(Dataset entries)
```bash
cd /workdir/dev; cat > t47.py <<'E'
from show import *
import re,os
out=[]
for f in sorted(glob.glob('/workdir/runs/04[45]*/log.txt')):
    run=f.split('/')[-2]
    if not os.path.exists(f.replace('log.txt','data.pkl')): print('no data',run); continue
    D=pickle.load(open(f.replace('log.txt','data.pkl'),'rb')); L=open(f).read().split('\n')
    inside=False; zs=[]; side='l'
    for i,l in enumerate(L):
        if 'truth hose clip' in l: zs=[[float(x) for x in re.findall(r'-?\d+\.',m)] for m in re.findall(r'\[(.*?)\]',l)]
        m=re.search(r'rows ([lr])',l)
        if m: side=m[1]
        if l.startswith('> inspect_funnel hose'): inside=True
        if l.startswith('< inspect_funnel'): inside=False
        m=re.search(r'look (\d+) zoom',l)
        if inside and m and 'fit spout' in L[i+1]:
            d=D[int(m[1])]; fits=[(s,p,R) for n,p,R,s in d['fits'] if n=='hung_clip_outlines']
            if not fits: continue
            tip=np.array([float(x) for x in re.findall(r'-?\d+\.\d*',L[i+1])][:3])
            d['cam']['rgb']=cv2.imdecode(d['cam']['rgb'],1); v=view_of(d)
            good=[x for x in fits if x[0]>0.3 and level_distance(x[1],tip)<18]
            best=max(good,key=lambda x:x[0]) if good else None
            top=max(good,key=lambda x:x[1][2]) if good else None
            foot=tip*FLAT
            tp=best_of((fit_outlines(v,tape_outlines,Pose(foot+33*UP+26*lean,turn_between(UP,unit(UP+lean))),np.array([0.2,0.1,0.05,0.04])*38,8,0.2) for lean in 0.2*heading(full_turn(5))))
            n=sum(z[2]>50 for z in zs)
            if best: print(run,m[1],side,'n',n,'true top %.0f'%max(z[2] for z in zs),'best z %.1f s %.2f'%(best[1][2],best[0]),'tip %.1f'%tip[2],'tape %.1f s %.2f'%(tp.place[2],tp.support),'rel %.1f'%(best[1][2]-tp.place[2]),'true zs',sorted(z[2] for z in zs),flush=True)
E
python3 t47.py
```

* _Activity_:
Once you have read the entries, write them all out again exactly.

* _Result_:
```bash
cd /workdir/dev; cat > t47.py <<'E'
from show import *
import re,os
out=[]
for f in sorted(glob.glob('/workdir/runs/04[45]*/log.txt')):
    run=f.split('/')[-2]
    if not os.path.exists(f.replace('log.txt','data.pkl')): print('no data',run); continue
    D=pickle.load(open(f.replace('log.txt','data.pkl'),'rb')); L=open(f).read().split('\n')
    inside=False; zs=[]; side='l'
    for i,l in enumerate(L):
        if 'truth hose clip' in l: zs=[[float(x) for x in re.findall(r'-?\d+\.',m)] for m in re.findall(r'\[(.*?)\]',l)]
        m=re.search(r'rows ([lr])',l)
        if m: side=m[1]
        if l.startswith('> inspect_funnel hose'): inside=True
        if l.startswith('< inspect_funnel'): inside=False
        m=re.search(r'look (\d+) zoom',l)
        if inside and m and 'fit spout' in L[i+1]:
            d=D[int(m[1])]; fits=[(s,p,R) for n,p,R,s in d['fits'] if n=='hung_clip_outlines']
            if not fits: continue
            tip=np.array([float(x) for x in re.findall(r'-?\d+\.\d*',L[i+1])][:3])
            d['cam']['rgb']=cv2.imdecode(d['cam']['rgb'],1); v=view_of(d)
            good=[x for x in fits if x[0]>0.3 and level_distance(x[1],tip)<18]
            best=max(good,key=lambda x:x[0]) if good else None
            top=max(good,key=lambda x:x[1][2]) if good else None
            foot=tip*FLAT
            tp=best_of((fit_outlines(v,tape_outlines,Pose(foot+33*UP+26*lean,turn_between(UP,unit(UP+lean))),np.array([0.2,0.1,0.05,0.04])*38,8,0.2) for lean in 0.2*heading(full_turn(5))))
            n=sum(z[2]>50 for z in zs)
            if best: print(run,m[1],side,'n',n,'true top %.0f'%max(z[2] for z in zs),'best z %.1f s %.2f'%(best[1][2],best[0]),'tip %.1f'%tip[2],'tape %.1f s %.2f'%(tp.place[2],tp.support),'rel %.1f'%(best[1][2]-tp.place[2]),'true zs',sorted(z[2] for z in zs),flush=True)
E
python3 t47.py
```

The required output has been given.